On security, the 8cx Gen 3 will be the first Windows-focused processor with built-in Microsoft Pluton. Pluton is a superset of traditional TPM features, enabling root-of-trust and firmware authentication, potentially augmented with Microsoft Cloud based environments. I’d be remiss if I didn’t state that since the announcement, there have been some deep criticisms of Pluton as a fundamental concept, tying it to an operating system vendor, and being a potential single point of failure for personal privacy depending on how it is implemented, especially outside the US. All the major Windows silicon companies are committed to hardware-based Pluton solutions long term, so it depends how much you consider these criticisms are valid, inevitable for the wider populace, or something that can collectively be addressed. On top of Pluton, we also have Layered Secure Boot, real time memory encryption, and Qualcomm’s Trusted Execution Environment.
We should expect to see 8cx Gen 3 hardware come to market early next year.
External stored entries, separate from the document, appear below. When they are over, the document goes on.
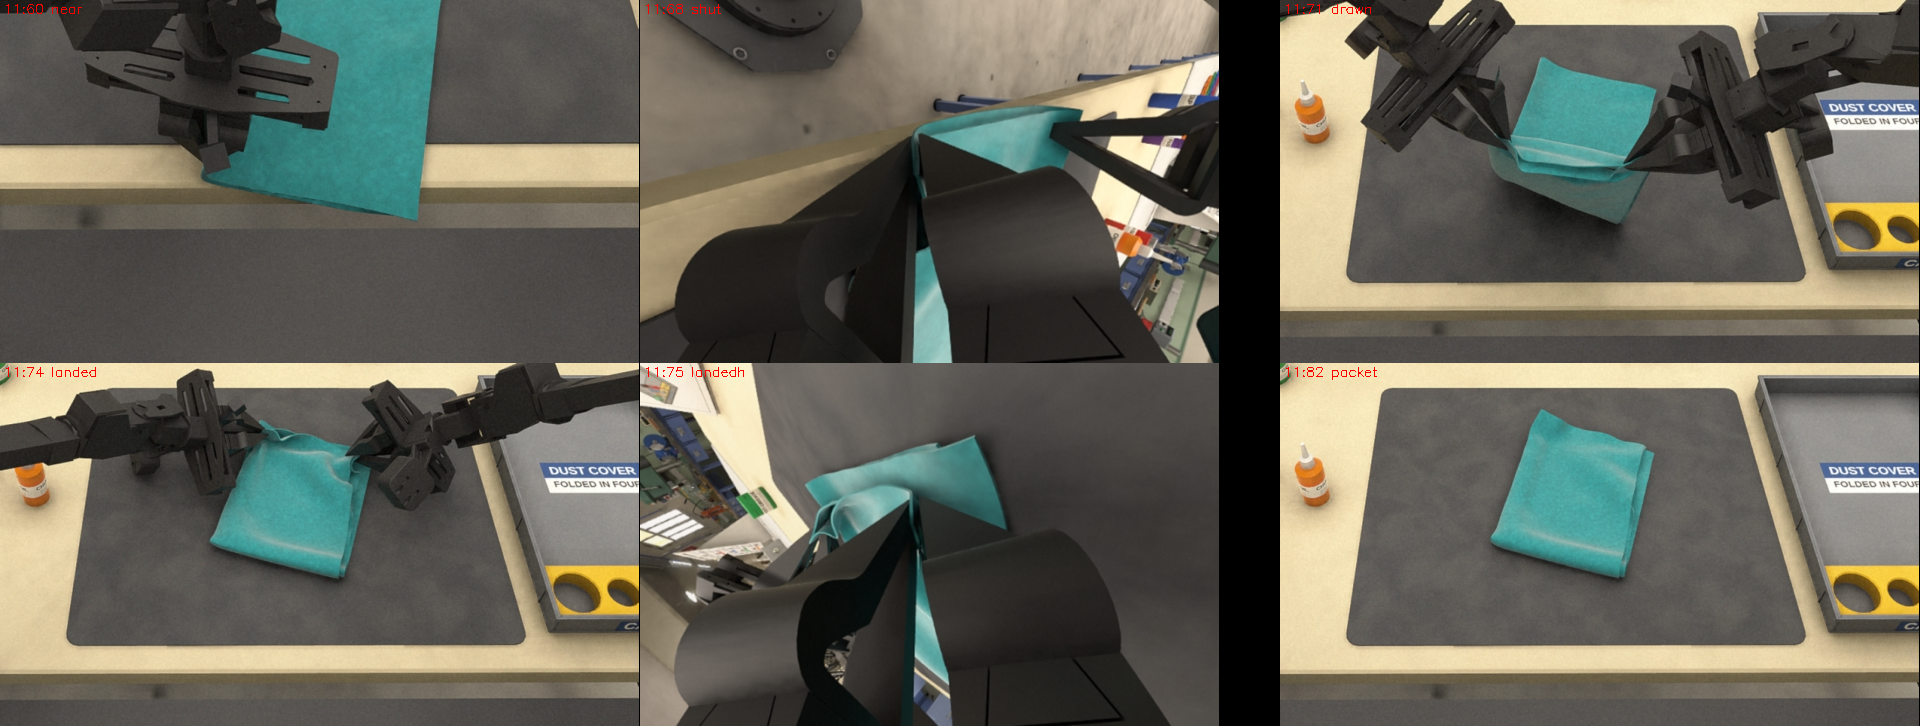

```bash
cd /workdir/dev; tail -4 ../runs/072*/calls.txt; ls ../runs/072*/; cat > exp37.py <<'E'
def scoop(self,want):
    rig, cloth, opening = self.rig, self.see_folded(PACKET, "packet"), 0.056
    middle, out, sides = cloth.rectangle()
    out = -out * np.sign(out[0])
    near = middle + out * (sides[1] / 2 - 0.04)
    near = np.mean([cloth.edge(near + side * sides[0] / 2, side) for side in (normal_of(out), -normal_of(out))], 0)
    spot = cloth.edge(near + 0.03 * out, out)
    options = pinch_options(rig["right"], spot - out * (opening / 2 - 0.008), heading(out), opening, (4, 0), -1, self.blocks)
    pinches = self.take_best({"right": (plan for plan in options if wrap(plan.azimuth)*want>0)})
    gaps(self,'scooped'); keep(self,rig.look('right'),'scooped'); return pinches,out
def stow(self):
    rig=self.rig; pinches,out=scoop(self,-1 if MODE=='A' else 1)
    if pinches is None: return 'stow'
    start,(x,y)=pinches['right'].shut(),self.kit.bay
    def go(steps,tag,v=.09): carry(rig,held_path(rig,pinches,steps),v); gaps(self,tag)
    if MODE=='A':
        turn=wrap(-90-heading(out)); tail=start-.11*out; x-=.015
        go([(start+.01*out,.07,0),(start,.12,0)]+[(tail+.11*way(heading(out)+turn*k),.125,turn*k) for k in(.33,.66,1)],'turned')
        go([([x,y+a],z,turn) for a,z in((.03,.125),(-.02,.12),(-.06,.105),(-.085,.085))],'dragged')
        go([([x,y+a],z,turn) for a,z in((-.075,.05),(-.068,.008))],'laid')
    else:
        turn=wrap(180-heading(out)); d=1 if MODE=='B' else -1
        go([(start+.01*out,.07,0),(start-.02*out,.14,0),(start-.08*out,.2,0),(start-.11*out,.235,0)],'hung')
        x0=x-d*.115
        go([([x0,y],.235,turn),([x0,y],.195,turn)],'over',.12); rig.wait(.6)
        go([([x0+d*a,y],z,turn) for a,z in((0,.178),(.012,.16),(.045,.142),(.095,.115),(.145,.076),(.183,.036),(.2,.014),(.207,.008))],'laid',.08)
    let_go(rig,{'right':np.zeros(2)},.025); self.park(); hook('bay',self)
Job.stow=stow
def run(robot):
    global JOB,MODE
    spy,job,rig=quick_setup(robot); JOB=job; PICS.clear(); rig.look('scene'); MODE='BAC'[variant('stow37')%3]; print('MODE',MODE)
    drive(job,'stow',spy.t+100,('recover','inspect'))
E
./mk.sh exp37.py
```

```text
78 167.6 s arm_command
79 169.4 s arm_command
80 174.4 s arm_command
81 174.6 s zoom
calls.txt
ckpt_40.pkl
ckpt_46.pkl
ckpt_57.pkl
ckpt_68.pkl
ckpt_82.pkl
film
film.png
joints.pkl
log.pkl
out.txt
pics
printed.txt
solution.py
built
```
However, the big story is yet to come.
In March 2021, Qualcomm acquired Nuvia, a server CPU startup working on its first core design. Nuvia’s lead engineers herald from the silicon design teams at Apple and Google, with the lead architect having been the lead architect at Apple during its M1 development phase. Qualcomm acquired Nuvia with the goal of creating hardware to not only compete, but demolish, the Windows market of its incumbents.
At the time of the acquisition, the messaging was that the server core Nuvia was designing would be repurposed for Qualcomm’s ACPC efforts, with silicon due in 2022 for products in 2023. The company reiterated that same timeline at its Analyst event in late November, and at the Tech Summit. When speaking to whether the Nuvia team were creating a single performance core, a series of cores for performance/efficiency, or the key parts of the SoC, I didn’t really get a straight answer. That was perhaps to be expected, given that we’re still almost a year away – I suspect one of the Tech Summit December 2022 highlights next year will be this new Nuvia chip. However it does look like that Nuvia is initially making a single core for the first iteration, relying on regular Cortex designs if the SoC is going to be a heterogeneous design (we expect it will be).
Image from @anshelsag on Twitter, Used with permission
With a lot of hype about Nuvia and the credentials of the team behind it (I apologize, I’m probably responsible for an amount of that hype), we are in this sort of limbo state waiting for the fruits of that acquisition to come through. The 8cx Gen 3 will be a good platform showing an uptick in performance and leveraging 64-bit emulation on Windows 11, but the expectation is that Nuvia’s core design will amplify that performance up another step. Exactly where it will fit compared to Intel or Apple is really hard to say at this point, and we’re going to have to wait to next year. Which makes recommending an 8cx Gen 3 platform in 2022 difficult given that on every review, we’ll have to write a caveat of ‘watch out for the Nuvia designs coming 2023’.